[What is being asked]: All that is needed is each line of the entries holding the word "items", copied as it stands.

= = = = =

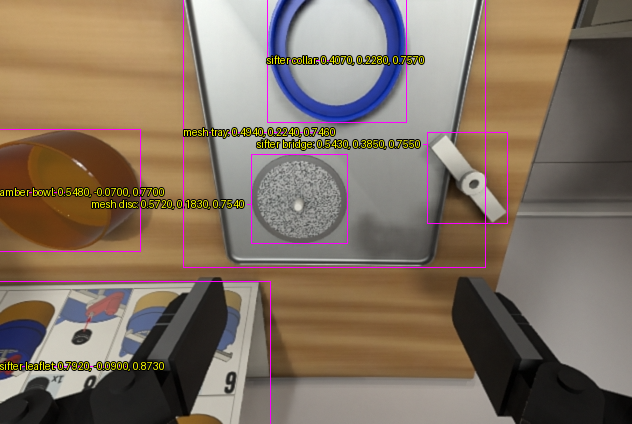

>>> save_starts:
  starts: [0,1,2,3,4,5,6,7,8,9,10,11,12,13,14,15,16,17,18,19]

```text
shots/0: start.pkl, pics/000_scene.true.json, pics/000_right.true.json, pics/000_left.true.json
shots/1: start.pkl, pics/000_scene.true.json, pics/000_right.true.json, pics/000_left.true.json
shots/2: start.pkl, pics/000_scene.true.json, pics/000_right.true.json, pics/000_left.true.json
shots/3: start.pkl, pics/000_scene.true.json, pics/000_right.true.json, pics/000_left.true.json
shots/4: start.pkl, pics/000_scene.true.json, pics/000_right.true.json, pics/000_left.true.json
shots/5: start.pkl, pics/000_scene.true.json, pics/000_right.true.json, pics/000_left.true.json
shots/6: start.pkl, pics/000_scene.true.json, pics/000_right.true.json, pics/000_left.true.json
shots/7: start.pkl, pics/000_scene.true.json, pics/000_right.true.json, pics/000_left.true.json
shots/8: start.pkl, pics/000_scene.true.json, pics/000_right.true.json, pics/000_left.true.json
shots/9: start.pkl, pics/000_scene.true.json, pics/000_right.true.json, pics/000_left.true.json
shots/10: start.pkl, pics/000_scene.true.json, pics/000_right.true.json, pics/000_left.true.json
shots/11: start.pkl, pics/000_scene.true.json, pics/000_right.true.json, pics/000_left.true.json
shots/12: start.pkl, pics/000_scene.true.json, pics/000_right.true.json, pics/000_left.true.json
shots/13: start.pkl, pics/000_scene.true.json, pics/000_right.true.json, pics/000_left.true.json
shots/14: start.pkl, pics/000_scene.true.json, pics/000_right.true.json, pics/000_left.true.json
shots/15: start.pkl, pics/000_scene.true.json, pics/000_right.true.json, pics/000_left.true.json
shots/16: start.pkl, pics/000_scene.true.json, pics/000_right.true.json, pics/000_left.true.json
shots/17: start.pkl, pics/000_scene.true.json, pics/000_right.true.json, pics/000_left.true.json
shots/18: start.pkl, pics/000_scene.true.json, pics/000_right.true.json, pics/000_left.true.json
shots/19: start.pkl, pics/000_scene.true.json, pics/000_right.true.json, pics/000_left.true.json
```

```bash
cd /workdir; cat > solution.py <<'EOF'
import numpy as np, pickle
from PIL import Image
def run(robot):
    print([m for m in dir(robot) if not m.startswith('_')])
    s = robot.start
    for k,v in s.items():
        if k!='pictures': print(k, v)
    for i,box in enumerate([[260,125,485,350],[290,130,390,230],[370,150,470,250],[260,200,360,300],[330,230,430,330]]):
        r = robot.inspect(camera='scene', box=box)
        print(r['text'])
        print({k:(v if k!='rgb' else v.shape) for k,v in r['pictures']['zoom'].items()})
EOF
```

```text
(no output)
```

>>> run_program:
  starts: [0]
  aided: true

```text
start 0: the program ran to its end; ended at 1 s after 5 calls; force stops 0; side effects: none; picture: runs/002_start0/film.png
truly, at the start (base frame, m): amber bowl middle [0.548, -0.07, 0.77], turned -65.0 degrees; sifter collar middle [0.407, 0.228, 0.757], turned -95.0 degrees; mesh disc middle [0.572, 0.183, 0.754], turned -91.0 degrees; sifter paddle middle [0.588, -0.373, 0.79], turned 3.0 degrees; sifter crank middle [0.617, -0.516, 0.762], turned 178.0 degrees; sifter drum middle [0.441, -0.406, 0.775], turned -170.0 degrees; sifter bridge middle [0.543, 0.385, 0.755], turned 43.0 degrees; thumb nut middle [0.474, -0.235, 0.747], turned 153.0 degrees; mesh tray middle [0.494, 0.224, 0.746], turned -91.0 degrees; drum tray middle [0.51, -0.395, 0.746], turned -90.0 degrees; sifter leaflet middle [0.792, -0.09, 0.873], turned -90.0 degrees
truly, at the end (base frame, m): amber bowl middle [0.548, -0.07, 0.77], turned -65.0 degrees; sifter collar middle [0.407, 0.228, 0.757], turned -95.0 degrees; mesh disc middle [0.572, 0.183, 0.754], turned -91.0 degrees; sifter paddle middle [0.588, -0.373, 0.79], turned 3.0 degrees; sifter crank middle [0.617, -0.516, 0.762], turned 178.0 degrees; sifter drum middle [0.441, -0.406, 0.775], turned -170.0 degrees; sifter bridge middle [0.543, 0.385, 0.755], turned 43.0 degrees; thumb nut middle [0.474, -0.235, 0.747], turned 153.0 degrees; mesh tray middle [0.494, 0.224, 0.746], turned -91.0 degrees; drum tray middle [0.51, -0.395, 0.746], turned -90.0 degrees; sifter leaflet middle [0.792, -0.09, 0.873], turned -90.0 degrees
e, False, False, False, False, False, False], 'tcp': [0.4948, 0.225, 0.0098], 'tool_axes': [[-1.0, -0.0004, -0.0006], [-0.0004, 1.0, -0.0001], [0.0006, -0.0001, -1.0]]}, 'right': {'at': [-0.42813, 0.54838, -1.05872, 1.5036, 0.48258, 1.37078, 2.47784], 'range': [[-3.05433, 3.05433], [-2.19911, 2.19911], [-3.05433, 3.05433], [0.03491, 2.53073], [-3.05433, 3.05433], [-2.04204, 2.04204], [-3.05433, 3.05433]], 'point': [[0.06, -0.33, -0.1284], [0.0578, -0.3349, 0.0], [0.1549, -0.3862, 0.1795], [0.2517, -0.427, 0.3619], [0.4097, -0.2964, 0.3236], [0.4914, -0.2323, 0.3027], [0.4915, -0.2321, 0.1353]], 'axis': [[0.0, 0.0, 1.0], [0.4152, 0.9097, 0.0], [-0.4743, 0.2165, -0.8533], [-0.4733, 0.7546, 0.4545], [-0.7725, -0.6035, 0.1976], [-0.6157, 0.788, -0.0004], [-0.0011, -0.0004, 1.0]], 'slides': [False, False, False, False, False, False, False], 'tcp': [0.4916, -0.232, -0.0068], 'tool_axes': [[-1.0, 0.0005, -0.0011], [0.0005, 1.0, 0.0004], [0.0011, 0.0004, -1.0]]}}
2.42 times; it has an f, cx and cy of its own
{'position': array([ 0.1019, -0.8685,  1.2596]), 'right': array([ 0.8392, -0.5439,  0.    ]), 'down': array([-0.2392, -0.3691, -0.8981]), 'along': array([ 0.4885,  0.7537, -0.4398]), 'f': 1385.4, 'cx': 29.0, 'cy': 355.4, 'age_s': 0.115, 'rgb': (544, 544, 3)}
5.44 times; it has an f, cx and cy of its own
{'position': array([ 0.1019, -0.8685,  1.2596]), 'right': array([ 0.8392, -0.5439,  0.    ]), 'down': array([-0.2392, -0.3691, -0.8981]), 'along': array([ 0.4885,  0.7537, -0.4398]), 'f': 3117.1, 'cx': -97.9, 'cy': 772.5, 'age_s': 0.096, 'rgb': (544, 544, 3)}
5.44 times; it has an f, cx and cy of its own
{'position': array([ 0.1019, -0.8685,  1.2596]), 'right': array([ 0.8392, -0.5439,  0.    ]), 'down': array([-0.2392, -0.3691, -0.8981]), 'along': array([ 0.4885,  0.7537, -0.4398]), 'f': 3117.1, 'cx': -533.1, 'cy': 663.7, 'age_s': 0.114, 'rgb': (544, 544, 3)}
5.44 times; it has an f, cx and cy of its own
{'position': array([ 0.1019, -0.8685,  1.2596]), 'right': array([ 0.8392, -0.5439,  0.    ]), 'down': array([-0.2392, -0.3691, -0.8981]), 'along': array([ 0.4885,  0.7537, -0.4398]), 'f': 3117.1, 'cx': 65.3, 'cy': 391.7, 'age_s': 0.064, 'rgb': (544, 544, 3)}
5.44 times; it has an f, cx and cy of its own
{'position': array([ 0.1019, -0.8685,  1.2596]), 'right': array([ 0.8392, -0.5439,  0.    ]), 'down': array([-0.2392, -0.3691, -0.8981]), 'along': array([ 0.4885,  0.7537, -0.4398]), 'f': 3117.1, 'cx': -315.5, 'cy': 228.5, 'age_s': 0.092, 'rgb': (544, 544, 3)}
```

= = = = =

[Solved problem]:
    for k,v in s.items():
        print({k:(v if k!='rgb' else v.shape) for k,v in r['pictures']['zoom'].items()})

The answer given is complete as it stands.